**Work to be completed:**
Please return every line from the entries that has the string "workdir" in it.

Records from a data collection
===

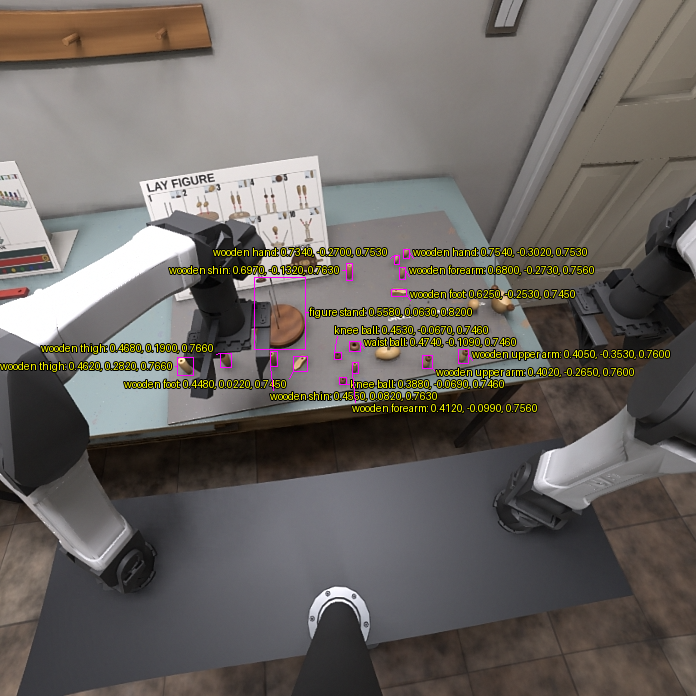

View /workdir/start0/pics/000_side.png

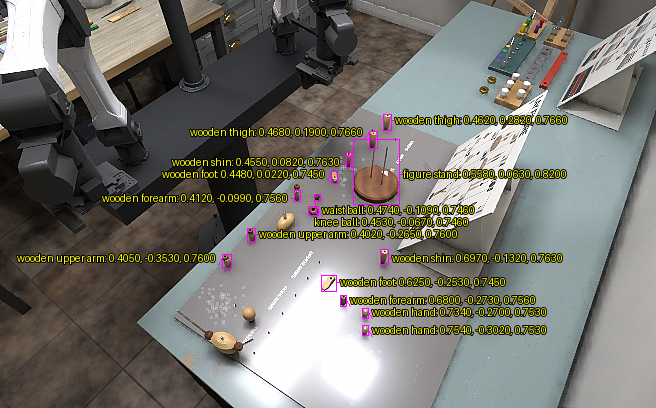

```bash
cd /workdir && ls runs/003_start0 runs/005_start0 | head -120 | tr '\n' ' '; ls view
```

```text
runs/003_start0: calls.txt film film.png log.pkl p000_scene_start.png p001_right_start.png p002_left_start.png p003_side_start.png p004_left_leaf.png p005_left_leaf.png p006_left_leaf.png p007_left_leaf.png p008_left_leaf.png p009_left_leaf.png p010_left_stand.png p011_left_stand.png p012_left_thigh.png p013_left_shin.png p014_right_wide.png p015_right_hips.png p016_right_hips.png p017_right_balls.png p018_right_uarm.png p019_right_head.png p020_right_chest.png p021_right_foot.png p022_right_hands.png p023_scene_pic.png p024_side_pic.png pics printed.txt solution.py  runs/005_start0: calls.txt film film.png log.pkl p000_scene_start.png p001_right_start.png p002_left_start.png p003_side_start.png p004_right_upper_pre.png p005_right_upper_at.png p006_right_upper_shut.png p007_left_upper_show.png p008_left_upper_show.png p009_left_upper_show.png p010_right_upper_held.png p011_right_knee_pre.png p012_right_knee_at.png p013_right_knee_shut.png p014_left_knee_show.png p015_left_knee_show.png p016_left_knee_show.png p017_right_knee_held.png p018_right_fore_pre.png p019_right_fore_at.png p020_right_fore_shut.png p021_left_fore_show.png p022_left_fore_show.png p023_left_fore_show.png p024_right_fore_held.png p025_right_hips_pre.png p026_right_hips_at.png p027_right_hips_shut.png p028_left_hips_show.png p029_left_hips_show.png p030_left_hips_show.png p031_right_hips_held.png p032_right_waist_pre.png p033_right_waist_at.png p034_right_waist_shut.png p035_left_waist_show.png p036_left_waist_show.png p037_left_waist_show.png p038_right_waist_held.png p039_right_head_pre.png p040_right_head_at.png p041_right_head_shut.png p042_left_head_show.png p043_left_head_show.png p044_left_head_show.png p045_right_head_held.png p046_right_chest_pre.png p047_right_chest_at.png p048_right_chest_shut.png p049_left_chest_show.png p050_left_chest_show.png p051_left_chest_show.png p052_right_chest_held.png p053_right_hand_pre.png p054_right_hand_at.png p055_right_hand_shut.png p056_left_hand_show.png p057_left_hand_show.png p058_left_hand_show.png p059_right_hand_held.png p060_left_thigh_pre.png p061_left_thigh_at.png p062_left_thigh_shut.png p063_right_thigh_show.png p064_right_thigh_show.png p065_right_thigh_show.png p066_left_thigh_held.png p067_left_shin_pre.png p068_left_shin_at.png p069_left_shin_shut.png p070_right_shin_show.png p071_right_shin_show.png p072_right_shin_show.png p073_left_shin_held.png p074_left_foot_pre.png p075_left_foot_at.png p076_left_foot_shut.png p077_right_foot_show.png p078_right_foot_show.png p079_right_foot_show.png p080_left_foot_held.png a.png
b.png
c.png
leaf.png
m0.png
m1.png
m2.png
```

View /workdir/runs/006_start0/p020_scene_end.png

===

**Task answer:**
View /workdir/start0/pics/000_side.png
cd /workdir && ls runs/003_start0 runs/005_start0 | head -120 | tr '\n' ' '; ls view
View /workdir/runs/006_start0/p020_scene_end.png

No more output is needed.